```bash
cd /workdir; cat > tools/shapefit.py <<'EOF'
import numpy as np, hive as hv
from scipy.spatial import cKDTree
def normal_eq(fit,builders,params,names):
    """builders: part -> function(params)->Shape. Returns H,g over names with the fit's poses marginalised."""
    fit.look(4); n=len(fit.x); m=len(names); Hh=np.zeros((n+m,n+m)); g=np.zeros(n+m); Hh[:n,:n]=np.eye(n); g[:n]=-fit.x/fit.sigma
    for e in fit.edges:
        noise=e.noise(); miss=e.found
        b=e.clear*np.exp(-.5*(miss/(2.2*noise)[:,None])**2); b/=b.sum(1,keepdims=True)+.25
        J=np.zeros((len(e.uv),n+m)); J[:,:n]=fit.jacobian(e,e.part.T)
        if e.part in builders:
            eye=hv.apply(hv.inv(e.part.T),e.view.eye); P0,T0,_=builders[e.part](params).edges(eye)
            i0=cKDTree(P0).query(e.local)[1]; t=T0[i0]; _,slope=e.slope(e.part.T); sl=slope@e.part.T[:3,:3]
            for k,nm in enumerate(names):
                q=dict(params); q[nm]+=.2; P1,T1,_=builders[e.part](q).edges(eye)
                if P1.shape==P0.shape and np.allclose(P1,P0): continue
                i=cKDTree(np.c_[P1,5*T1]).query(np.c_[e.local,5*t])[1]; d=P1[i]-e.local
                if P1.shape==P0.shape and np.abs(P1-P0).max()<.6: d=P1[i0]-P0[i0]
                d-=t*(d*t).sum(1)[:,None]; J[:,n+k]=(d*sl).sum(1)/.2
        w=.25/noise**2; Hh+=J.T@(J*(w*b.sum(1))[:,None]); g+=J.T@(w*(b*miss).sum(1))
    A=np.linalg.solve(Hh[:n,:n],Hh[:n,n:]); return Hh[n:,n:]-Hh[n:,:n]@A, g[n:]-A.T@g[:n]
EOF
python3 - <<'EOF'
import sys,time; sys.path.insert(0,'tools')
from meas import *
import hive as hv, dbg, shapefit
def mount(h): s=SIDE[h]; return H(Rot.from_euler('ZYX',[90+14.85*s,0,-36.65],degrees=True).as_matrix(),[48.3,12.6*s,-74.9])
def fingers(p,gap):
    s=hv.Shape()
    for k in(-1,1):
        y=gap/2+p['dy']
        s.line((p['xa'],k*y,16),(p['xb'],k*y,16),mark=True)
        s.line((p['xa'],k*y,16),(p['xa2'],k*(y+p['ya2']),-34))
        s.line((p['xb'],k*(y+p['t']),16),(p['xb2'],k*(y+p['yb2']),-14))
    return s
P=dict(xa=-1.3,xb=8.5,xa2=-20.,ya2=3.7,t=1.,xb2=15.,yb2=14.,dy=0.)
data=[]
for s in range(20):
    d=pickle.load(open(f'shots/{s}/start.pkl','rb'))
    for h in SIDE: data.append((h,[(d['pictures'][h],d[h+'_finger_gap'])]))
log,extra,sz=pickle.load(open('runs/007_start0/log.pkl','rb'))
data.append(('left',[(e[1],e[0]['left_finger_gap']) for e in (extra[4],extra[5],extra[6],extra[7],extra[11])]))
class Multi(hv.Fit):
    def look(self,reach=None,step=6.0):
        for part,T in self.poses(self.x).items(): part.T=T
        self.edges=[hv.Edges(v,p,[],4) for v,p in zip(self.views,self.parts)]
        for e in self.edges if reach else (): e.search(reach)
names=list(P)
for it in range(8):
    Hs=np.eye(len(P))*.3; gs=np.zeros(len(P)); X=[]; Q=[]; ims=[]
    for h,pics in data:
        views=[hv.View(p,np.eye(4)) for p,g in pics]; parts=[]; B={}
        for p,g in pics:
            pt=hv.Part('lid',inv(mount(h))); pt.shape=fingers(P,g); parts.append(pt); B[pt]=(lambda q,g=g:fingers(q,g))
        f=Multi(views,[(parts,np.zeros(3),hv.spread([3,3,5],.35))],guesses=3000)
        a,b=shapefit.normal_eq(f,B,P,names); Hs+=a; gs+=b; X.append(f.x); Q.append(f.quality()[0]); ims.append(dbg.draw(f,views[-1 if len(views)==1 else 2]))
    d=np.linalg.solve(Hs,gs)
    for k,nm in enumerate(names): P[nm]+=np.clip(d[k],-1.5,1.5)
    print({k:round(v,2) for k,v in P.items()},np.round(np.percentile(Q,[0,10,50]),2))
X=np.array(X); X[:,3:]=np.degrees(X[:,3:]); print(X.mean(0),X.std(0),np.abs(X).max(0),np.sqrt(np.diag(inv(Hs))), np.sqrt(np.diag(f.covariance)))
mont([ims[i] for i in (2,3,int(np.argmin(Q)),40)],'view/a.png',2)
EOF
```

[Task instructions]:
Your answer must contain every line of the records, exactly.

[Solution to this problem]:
```bash
cd /workdir; cat > tools/shapefit.py <<'EOF'
import numpy as np, hive as hv
from scipy.spatial import cKDTree
def normal_eq(fit,builders,params,names):
    """builders: part -> function(params)->Shape. Returns H,g over names with the fit's poses marginalised."""
    fit.look(4); n=len(fit.x); m=len(names); Hh=np.zeros((n+m,n+m)); g=np.zeros(n+m); Hh[:n,:n]=np.eye(n); g[:n]=-fit.x/fit.sigma
    for e in fit.edges:
        noise=e.noise(); miss=e.found
        b=e.clear*np.exp(-.5*(miss/(2.2*noise)[:,None])**2); b/=b.sum(1,keepdims=True)+.25
        J=np.zeros((len(e.uv),n+m)); J[:,:n]=fit.jacobian(e,e.part.T)
        if e.part in builders:
            eye=hv.apply(hv.inv(e.part.T),e.view.eye); P0,T0,_=builders[e.part](params).edges(eye)
            i0=cKDTree(P0).query(e.local)[1]; t=T0[i0]; _,slope=e.slope(e.part.T); sl=slope@e.part.T[:3,:3]
            for k,nm in enumerate(names):
                q=dict(params); q[nm]+=.2; P1,T1,_=builders[e.part](q).edges(eye)
                if P1.shape==P0.shape and np.allclose(P1,P0): continue
                i=cKDTree(np.c_[P1,5*T1]).query(np.c_[e.local,5*t])[1]; d=P1[i]-e.local
                if P1.shape==P0.shape and np.abs(P1-P0).max()<.6: d=P1[i0]-P0[i0]
                d-=t*(d*t).sum(1)[:,None]; J[:,n+k]=(d*sl).sum(1)/.2
        w=.25/noise**2; Hh+=J.T@(J*(w*b.sum(1))[:,None]); g+=J.T@(w*(b*miss).sum(1))
    A=np.linalg.solve(Hh[:n,:n],Hh[:n,n:]); return Hh[n:,n:]-Hh[n:,:n]@A, g[n:]-A.T@g[:n]
EOF
python3 - <<'EOF'
import sys,time; sys.path.insert(0,'tools')
from meas import *
import hive as hv, dbg, shapefit
def mount(h): s=SIDE[h]; return H(Rot.from_euler('ZYX',[90+14.85*s,0,-36.65],degrees=True).as_matrix(),[48.3,12.6*s,-74.9])
def fingers(p,gap):
    s=hv.Shape()
    for k in(-1,1):
        y=gap/2+p['dy']
        s.line((p['xa'],k*y,16),(p['xb'],k*y,16),mark=True)
        s.line((p['xa'],k*y,16),(p['xa2'],k*(y+p['ya2']),-34))
        s.line((p['xb'],k*(y+p['t']),16),(p['xb2'],k*(y+p['yb2']),-14))
    return s
P=dict(xa=-1.3,xb=8.5,xa2=-20.,ya2=3.7,t=1.,xb2=15.,yb2=14.,dy=0.)
data=[]
for s in range(20):
    d=pickle.load(open(f'shots/{s}/start.pkl','rb'))
    for h in SIDE: data.append((h,[(d['pictures'][h],d[h+'_finger_gap'])]))
log,extra,sz=pickle.load(open('runs/007_start0/log.pkl','rb'))
data.append(('left',[(e[1],e[0]['left_finger_gap']) for e in (extra[4],extra[5],extra[6],extra[7],extra[11])]))
class Multi(hv.Fit):
    def look(self,reach=None,step=6.0):
        for part,T in self.poses(self.x).items(): part.T=T
        self.edges=[hv.Edges(v,p,[],4) for v,p in zip(self.views,self.parts)]
        for e in self.edges if reach else (): e.search(reach)
names=list(P)
for it in range(8):
    Hs=np.eye(len(P))*.3; gs=np.zeros(len(P)); X=[]; Q=[]; ims=[]
    for h,pics in data:
        views=[hv.View(p,np.eye(4)) for p,g in pics]; parts=[]; B={}
        for p,g in pics:
            pt=hv.Part('lid',inv(mount(h))); pt.shape=fingers(P,g); parts.append(pt); B[pt]=(lambda q,g=g:fingers(q,g))
        f=Multi(views,[(parts,np.zeros(3),hv.spread([3,3,5],.35))],guesses=3000)
        a,b=shapefit.normal_eq(f,B,P,names); Hs+=a; gs+=b; X.append(f.x); Q.append(f.quality()[0]); ims.append(dbg.draw(f,views[-1 if len(views)==1 else 2]))
    d=np.linalg.solve(Hs,gs)
    for k,nm in enumerate(names): P[nm]+=np.clip(d[k],-1.5,1.5)
    print({k:round(v,2) for k,v in P.items()},np.round(np.percentile(Q,[0,10,50]),2))
X=np.array(X); X[:,3:]=np.degrees(X[:,3:]); print(X.mean(0),X.std(0),np.abs(X).max(0),np.sqrt(np.diag(inv(Hs))), np.sqrt(np.diag(f.covariance)))
mont([ims[i] for i in (2,3,int(np.argmin(Q)),40)],'view/a.png',2)
EOF
```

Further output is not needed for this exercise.